The original Charlie’s Angels was about three capable women (at a time) who strengths had been overlooked due to their femininity, who were hired by a warm-voiced mystery man and aided by his capable-but-unhip assistant.

It would be hard to get this concept to work today simply because of the advances, incomplete though they may be, in the women’s place in America since the 1970s. (I had some interesting discussions with respected creative folks recently about how we would rework Remington Steele, if given the chance, to work in the new era due to similar problems.)

So for the new version, instead of their perceived Achilles heel being their gender, it’s their backgrounds; they’ve each done something wrong. Which would be fine if this were about redemption, but it’s not; it’s about people who were basically good still being good… so they’re all good looking females because…? Oh, and Bosley’s also got the same kind of past, and now he’s all hip and one of the agents, but he’s clearly separate from the female crew, because… umm… And Charlie himself is hard, cold, and robotic, so everyone follows him because… ummmm….

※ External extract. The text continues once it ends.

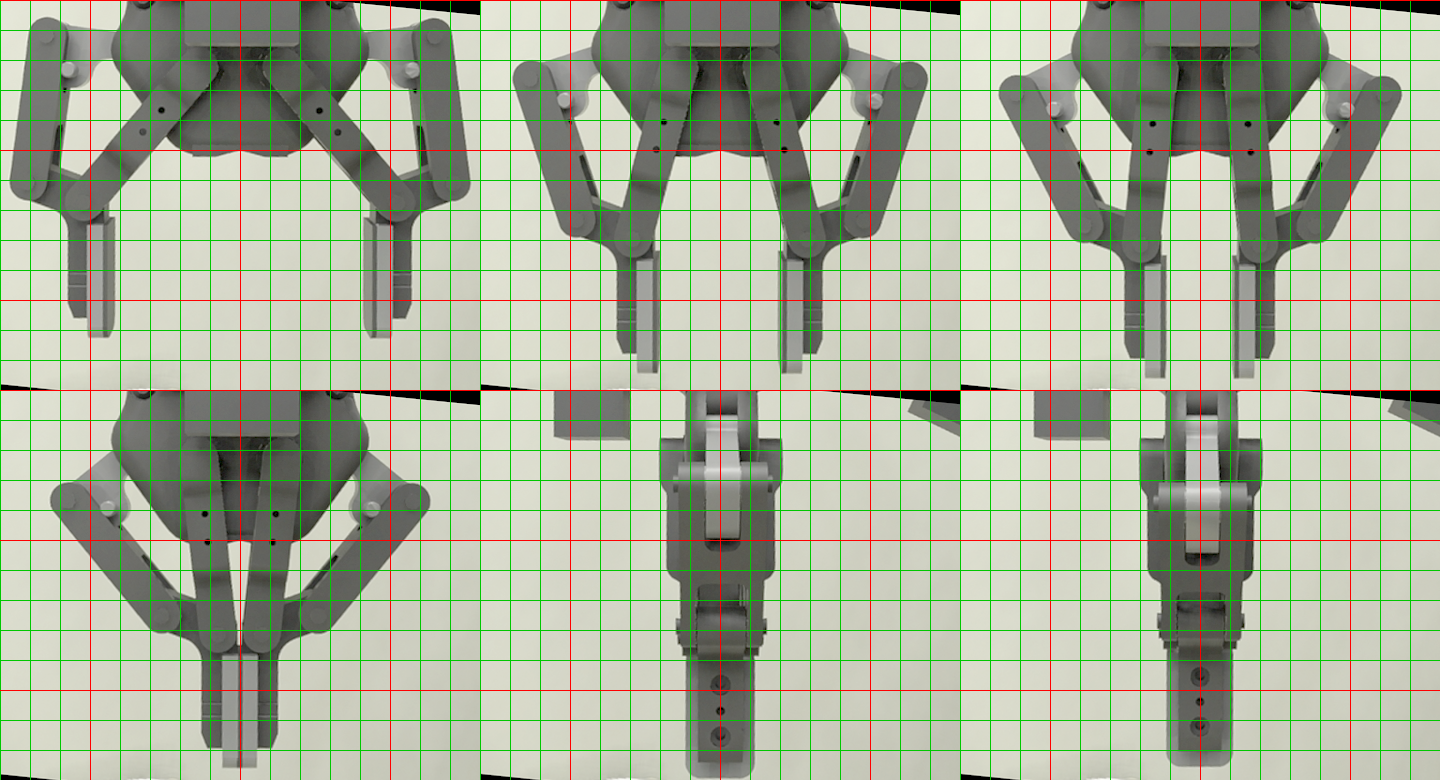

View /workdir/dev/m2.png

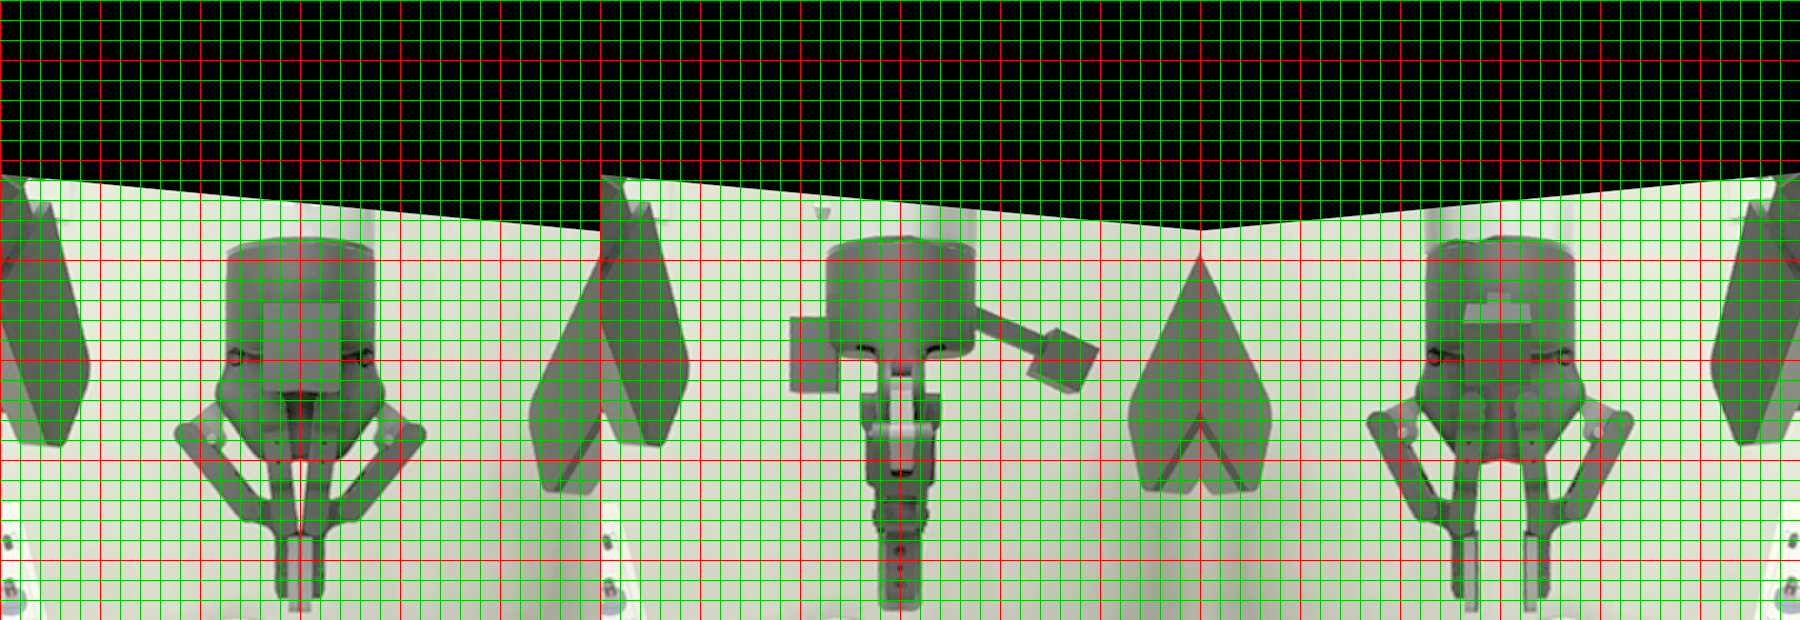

Look, I don’t have some great nostalgic love for the original show; I must’ve seen a few episodes back in the day, because I did have a “favorite Angel” (Kate Jackson, the smart one, and maybe it was slightly groundbreaking to have someone sexy in their smartness.) But I’m not going to declare this some sort of violation of something sacred. But it’s mix of melodramatic darkness and ligthhearted goofiness doesn’t gel. There are a few cute moments, but nothing that leaves me needing to watch more… not even Minka Kelly. And I like me some Minka Kelly; with a track record of Friday Night Lights and Parenthood, she comes with many fine associations, and she is still purty, but cannot conquer the material.


Published in: on September 25, 2011 at 4:22 am  Comments (1)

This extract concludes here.